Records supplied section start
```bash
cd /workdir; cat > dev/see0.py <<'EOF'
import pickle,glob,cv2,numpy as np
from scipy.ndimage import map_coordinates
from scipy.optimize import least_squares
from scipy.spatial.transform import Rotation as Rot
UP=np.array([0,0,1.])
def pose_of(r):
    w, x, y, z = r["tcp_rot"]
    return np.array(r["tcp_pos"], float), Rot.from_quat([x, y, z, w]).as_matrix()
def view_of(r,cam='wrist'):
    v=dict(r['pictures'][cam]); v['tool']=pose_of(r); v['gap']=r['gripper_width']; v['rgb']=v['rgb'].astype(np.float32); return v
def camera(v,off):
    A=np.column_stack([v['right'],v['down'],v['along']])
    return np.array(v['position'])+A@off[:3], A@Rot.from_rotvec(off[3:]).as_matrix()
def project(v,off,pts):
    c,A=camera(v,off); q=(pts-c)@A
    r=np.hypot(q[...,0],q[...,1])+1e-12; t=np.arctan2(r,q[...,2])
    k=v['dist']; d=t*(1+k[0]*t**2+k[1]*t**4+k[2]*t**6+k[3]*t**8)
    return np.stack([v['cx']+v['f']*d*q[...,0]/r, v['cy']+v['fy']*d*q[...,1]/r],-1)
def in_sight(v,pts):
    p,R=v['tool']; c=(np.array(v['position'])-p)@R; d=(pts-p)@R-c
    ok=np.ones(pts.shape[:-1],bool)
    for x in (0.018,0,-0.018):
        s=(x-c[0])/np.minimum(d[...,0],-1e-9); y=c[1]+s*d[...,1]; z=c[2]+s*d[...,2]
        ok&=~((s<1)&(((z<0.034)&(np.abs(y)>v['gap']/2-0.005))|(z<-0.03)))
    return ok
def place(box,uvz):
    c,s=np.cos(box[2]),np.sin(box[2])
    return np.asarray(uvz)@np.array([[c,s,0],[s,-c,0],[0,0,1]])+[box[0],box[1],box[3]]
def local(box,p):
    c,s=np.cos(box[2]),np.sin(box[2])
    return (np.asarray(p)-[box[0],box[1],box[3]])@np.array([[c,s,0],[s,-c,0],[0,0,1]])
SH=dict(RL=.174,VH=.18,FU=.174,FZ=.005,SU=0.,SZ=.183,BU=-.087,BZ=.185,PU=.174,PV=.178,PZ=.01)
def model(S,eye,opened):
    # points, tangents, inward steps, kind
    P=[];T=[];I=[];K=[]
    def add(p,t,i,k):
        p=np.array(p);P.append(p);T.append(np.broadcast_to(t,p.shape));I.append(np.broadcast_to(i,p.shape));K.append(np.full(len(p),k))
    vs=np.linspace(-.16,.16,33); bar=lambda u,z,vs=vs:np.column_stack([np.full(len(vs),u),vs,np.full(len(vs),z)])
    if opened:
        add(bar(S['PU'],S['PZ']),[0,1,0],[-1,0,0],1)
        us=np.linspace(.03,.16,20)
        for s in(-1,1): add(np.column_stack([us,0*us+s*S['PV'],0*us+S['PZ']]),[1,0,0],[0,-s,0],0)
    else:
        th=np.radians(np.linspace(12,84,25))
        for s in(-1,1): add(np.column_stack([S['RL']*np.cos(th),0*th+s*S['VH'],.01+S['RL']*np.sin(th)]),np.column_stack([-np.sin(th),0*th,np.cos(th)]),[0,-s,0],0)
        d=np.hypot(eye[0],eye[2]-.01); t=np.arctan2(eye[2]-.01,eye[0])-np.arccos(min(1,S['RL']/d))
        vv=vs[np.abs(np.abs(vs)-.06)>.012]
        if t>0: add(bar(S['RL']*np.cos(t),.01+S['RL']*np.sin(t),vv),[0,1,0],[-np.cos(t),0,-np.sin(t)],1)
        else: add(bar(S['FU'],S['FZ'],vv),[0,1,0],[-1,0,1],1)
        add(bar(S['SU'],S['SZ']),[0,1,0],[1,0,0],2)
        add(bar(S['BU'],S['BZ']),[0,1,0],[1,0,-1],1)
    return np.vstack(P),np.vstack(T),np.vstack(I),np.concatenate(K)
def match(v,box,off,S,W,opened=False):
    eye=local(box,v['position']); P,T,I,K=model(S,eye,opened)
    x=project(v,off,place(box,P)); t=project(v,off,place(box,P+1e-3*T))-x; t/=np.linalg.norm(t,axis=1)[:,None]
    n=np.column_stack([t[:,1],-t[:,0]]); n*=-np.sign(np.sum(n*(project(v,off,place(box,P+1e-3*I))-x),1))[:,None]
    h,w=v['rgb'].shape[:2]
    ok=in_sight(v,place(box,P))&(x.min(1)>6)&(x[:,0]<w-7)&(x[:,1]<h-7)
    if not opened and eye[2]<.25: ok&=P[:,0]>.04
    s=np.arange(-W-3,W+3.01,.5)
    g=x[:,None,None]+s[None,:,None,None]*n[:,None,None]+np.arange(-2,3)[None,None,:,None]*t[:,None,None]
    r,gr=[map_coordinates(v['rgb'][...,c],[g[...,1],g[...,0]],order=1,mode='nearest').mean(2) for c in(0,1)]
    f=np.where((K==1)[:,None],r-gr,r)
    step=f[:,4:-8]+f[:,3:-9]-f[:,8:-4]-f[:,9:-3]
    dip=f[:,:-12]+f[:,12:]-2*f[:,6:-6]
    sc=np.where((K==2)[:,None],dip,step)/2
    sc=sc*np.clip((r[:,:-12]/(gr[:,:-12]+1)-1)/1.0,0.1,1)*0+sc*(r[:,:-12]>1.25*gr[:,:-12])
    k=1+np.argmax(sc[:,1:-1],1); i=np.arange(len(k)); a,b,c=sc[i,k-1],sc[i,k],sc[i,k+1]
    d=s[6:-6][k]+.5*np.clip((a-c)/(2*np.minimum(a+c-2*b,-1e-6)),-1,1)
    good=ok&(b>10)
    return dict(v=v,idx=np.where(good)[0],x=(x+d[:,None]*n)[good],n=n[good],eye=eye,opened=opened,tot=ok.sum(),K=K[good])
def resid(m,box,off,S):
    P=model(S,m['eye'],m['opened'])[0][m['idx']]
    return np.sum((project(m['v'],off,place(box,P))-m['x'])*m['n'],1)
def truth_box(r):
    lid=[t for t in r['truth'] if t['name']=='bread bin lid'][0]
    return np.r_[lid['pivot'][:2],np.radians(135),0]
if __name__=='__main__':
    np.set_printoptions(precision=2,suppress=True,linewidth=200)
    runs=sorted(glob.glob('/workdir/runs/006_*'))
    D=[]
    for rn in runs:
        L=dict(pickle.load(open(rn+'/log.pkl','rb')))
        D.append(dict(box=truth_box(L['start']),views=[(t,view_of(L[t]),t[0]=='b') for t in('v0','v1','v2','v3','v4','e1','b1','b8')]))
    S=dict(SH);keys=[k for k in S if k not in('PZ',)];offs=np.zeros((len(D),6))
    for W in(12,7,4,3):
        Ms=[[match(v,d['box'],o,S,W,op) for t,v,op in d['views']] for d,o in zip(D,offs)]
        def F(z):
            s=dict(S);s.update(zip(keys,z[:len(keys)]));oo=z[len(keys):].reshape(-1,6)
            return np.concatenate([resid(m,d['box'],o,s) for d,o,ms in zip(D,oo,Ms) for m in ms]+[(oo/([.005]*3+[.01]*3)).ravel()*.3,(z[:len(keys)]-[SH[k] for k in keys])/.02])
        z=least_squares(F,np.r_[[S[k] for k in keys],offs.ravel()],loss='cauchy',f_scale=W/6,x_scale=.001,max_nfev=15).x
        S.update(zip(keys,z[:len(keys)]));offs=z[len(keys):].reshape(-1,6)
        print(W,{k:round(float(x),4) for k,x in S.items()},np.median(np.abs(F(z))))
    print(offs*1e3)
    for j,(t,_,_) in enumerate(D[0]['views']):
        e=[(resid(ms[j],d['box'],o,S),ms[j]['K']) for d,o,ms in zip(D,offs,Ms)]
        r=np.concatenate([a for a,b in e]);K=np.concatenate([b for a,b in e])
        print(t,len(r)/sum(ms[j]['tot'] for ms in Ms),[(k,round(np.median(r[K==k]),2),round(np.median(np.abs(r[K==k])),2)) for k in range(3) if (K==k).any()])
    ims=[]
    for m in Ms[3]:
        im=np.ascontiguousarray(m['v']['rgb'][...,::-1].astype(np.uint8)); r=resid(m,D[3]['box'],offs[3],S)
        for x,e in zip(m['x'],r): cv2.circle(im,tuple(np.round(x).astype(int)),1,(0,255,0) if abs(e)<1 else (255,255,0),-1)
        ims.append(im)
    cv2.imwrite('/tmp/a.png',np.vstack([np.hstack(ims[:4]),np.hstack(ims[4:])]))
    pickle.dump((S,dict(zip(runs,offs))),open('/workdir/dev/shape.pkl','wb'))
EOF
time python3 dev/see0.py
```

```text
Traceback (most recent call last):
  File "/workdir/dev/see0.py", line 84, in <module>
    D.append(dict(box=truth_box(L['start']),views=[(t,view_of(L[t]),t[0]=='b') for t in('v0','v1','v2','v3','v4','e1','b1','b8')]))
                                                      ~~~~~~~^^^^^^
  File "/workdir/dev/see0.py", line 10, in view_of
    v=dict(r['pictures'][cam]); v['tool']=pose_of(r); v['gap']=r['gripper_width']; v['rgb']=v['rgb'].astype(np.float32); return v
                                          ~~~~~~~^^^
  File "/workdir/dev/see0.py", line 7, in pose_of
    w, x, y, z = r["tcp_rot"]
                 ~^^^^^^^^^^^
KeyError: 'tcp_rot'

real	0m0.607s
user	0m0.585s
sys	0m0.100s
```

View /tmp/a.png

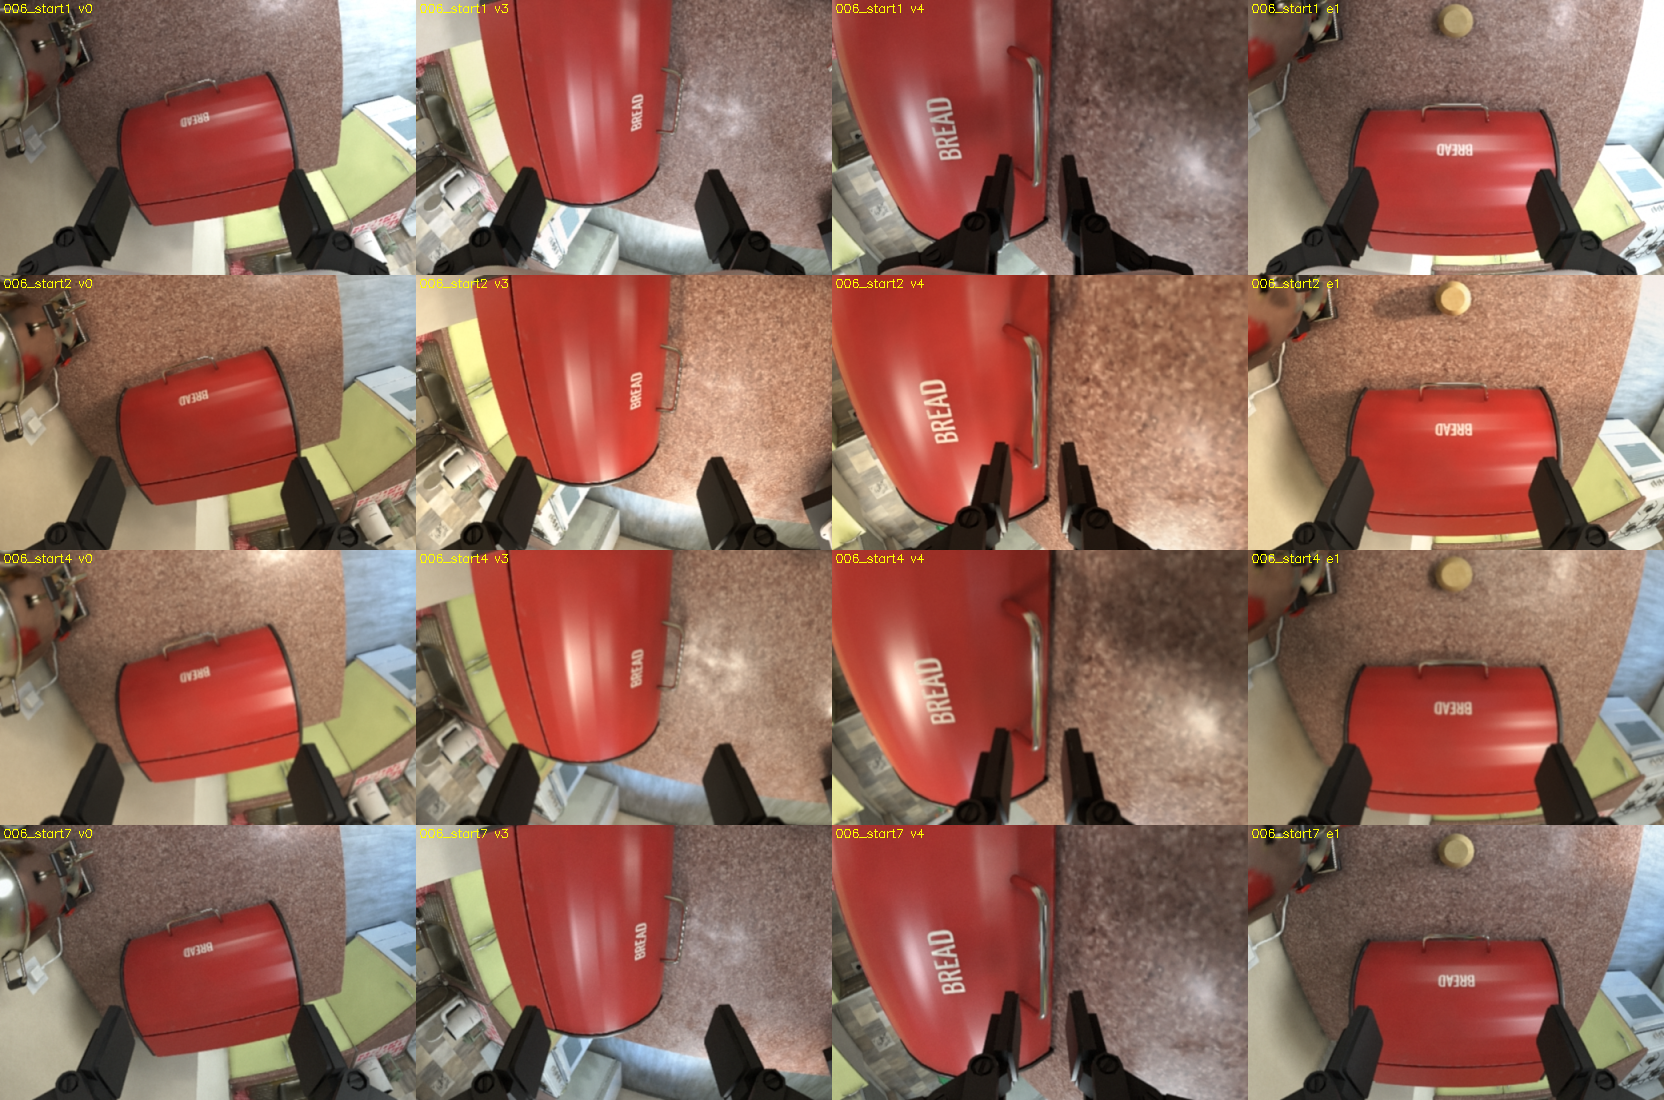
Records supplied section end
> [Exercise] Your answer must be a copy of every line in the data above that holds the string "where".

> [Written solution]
    f=np.where((K==1)[:,None],r-gr,r)
    sc=np.where((K==2)[:,None],dip,step)/2
    return dict(v=v,idx=np.where(good)[0],x=(x+d[:,None]*n)[good],n=n[good],eye=eye,opened=opened,tot=ok.sum(),K=K[good])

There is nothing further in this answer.